Rajayogic concentration is divided into four stages; it commences with the drawing both of the mind and senses from outward things, proceeds to the holding of the one object of concentration to the exclusion of all other ideas and mental activities, then to the prolonged absorption of the mind in this object, finally, to the complete ingoing of the consciousness by which it is lost to all outward mental activity in the oneness of Samadhi. The real object of this mental discipline is to draw away the mind from the outward and the mental world into union with the divine Being. Therefore in the first three stages use has to be made of some mental means or support by which the mind, accustomed to run about from object to object, shall fix on one alone, and that one must be something which represents the idea of the Divine. It is usually a name or a form or a mantra by which the thought can be fixed in the sole knowledge or adoration of the Lord. By this concentration on the idea the mind enters from the idea into its reality, into which it sinks silent, absorbed, unified. This is the traditional method. There are, however, others which are equally of a Rajayogic character, since they use the mental and psychical being as key. Some of them are directed rather to the quiescence of the mind than to its immediate absorption, as the discipline by which the mind is simply watched and allowed to exhaust its habit of vagrant thought in a purposeless running from which it feels all sanction, purpose and interest withdrawn, and that, more strenuous and rapidly effective, by which all outward-going thought is excluded and the mind forced to sink into itself where in its absolute quietude it can only reflect the pure Being or pass away into its superconscient existence.
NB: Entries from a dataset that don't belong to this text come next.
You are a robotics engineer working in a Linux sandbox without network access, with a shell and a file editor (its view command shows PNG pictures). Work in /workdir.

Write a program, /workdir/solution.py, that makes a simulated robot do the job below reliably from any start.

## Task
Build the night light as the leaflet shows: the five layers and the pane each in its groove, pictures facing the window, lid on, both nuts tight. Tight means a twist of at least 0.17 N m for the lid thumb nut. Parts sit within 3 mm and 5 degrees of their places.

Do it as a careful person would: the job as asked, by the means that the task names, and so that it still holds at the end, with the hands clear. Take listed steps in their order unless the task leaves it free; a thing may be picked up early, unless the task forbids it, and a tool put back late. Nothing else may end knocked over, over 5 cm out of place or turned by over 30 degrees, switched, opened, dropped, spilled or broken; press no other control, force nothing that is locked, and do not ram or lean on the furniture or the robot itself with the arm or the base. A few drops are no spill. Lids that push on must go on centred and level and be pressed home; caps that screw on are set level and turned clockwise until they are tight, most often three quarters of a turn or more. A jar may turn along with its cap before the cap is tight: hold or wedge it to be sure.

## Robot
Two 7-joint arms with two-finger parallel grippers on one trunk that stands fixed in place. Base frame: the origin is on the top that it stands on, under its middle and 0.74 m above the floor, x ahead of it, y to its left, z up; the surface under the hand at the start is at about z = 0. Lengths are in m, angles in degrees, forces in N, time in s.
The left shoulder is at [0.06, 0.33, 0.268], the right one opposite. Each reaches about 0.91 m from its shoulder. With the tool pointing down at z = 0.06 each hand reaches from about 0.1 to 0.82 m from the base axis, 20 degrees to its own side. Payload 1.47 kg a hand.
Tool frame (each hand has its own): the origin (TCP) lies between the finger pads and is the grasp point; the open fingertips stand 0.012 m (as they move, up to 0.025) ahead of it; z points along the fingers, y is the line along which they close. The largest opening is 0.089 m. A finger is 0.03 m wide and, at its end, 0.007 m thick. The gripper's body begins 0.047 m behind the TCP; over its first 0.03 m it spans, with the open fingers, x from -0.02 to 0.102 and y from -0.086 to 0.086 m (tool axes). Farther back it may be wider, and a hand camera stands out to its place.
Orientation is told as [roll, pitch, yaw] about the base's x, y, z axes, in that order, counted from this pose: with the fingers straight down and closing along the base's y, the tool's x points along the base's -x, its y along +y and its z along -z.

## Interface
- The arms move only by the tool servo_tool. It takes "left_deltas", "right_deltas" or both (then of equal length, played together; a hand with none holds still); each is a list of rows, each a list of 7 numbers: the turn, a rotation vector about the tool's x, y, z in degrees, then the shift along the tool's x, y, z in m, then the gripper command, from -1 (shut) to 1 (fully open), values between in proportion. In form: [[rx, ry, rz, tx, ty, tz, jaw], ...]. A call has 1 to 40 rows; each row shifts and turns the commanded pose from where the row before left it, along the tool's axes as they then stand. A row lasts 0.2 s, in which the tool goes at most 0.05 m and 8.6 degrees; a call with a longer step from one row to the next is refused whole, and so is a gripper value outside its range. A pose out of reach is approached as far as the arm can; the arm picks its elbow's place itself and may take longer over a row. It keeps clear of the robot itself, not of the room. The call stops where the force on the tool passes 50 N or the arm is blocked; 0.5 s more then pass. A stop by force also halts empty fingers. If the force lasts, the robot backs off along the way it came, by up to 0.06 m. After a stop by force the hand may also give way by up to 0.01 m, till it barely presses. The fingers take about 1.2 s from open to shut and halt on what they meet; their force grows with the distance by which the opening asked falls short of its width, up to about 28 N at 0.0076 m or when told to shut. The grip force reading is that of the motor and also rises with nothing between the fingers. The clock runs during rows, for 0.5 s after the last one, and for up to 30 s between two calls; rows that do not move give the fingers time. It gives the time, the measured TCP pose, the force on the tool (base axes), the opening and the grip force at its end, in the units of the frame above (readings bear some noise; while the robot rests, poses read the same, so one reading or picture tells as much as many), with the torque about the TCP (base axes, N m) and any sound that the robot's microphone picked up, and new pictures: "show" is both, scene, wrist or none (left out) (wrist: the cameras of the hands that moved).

The method differs, the object and the result are the same. [298]
Adwaita Process[edit | edit source]
There is the Adwaita process of the way of knowledge—one rejects from oneself the identification with the mind, vital, body, saying continually "I am not the mind", "I am not the vital", "I am not the body", seeing these things as separate from one's real self—and after a time one feels all the mental, vital, physical processes and the very sense of mind, vital, body becoming externalised, an outer action, while within and detached from them there grows the sense of a separate self-existent being which opens into the realisation of the cosmic and transcendent Spirit. [299]
Sankhya Method[edit | edit source]
There is also the method—a very powerful method—of the Sankhyas, the separation of the Purusha and the Prakriti. One enforces on the mind the position of the Witness—all action of mind, vital, physical becomes an outer play which is not myself or mine, but belongs to Nature and has been enforced on an outer me. I am the witness Purusha who am silent, detached, not bound by any of these things. There grows up in consequence a division in the being; the sadhak feels within him the growth of a calm silent separate consciousness which feels itself quite apart from the surface play of the mind and the vital and physical Nature. Usually when this takes place, it is possible very rapidly to bring down the peace of the higher consciousness and the action of the higher Force and the full march of the Yoga. But often the Force itself comes down first in response to the concentration and call and then, if these things are necessary, it does them and uses any other means or process that is helpful or indispensable. [300]
Vedantic Method[edit | edit source]
As for instance in the method of Vedantic knowledge one concentrates on the idea of Brahman omnipresent—one looks at a tree or other surrounding objects with the idea that Brahman is there and the tree or object is only a form. After a time if the concentration is of the right kind, one begins to become aware of a presence, an existence, the physical tree form becomes a shell and that presence or existence is felt to be the only reality. The idea then drops, it is a direct vision of the thing that takes its place—there is no longer any necessity of concentrating on the idea, one sees with a deeper consciousness, sa paśyati. It should be noted that this concentration on the idea is not mere thinking, mananam—it is an inner dwelling on the essence of the Idea. [301]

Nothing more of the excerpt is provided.